NAISS System News
Gert Svensson, NAISS & PDC
Arrhenius
The procurement process for Arrhenius, the new EuroHPC system for Sweden, was completed early this summer. It will be an HPE system quite similar to the Dardel system at PDC and will have the same NVIDIA Grace Hopper GPU nodes as in the Dardel expansion (which is described below) plus AMD CPUs that are more recent and powerful than those in Dardel.
Arrhenius will have a CPU partition with 424 AMD Turin 128-core CPUs and a GPU partition with 382 Grace Hopper nodes. The GPU nodes will each have four NVIDIA GH200 Grace Hopper Superchips, and each of those superchips will have a Hopper GPU that is tightly connected with a Grace ARM CPU. The GPU partition is expected to have a High-Performance Linpack (HPL) benchmark performance of more than 60 PFLOPS. Storage will be provided by a 29PB fast parallel Lustre file system. Arrhenius will also have a partition for cloud computing and a partition for sensitive data, each with its own storage.

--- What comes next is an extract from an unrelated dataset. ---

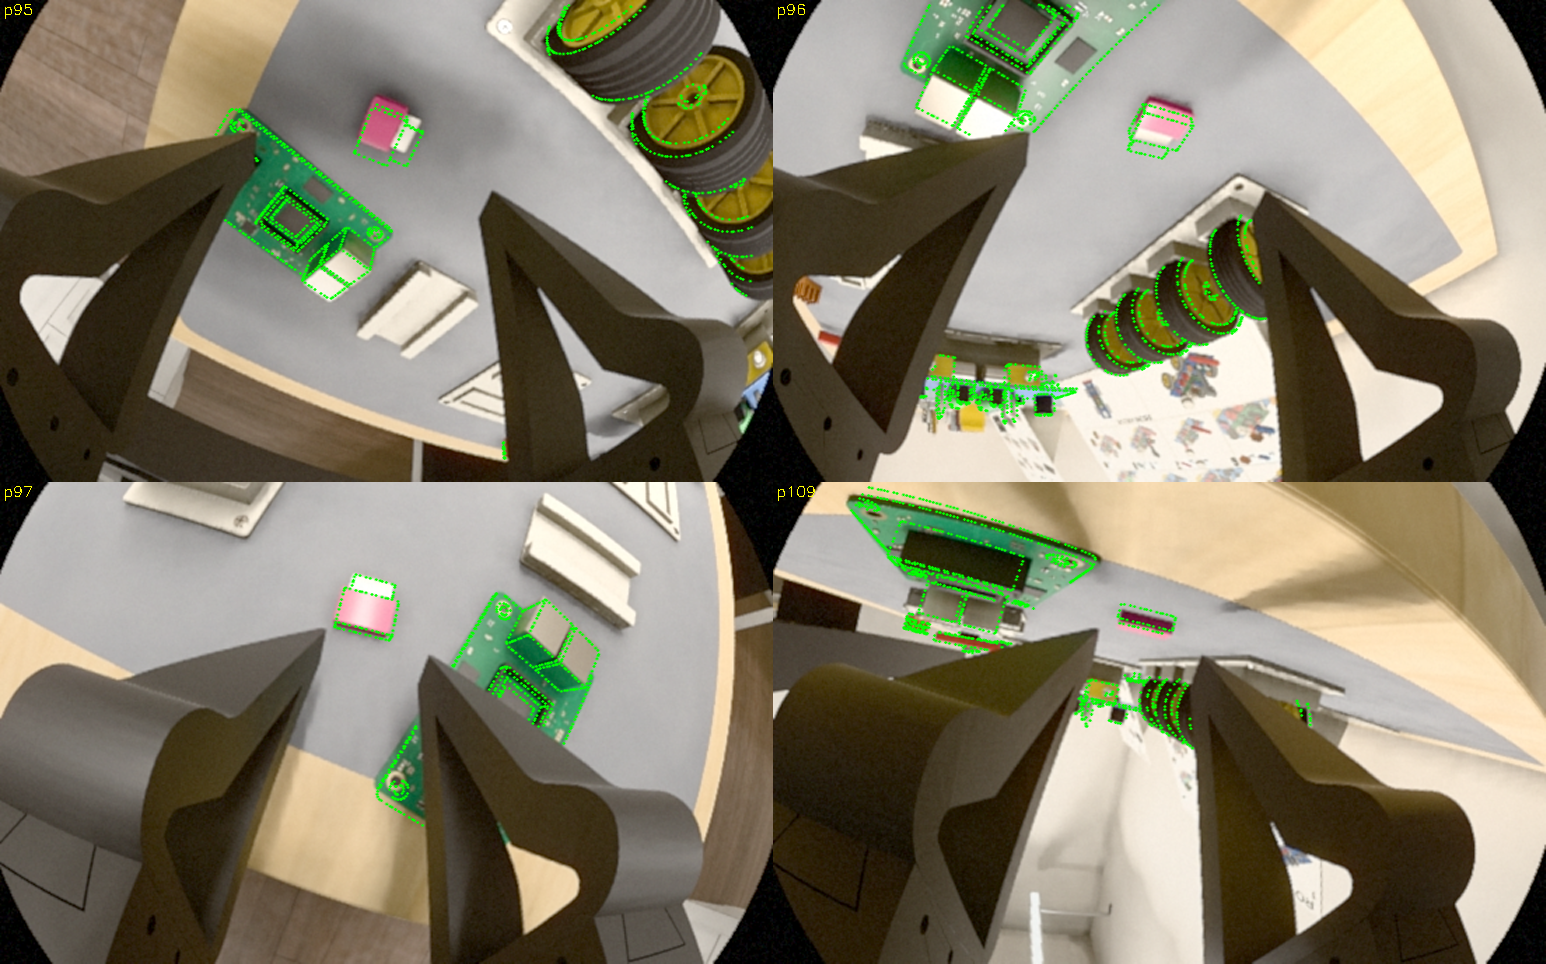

The system is currently being installed in Linköping and will be completed in the spring of 2026. Arrhenius is planned to replace existing NAISS systems, such as Tetralith (in mid-2026) and Dardel (at the end of 2026).
Dardel
In the previous edition of the PDC Newsletter, we announced that the Dardel system would get more disk capacity plus some more nodes with NVIDIA GPUs. Many researchers requested NVIDIA GPU nodes so they could use applications that are only available for the NVIDIA software stack with CUDA. These upgrades have now been installed, and the new storage and nodes are operational. The Lustre file system has been expanded with an additional 4.7 PB of hard disk storage and 260 TB flash storage. This will give a total usable Lustre capacity of around 22 PB.
Eight Grace Hopper nodes have been added to the system, resulting in a total of 32 superchips. One of the nodes is reserved as a login node.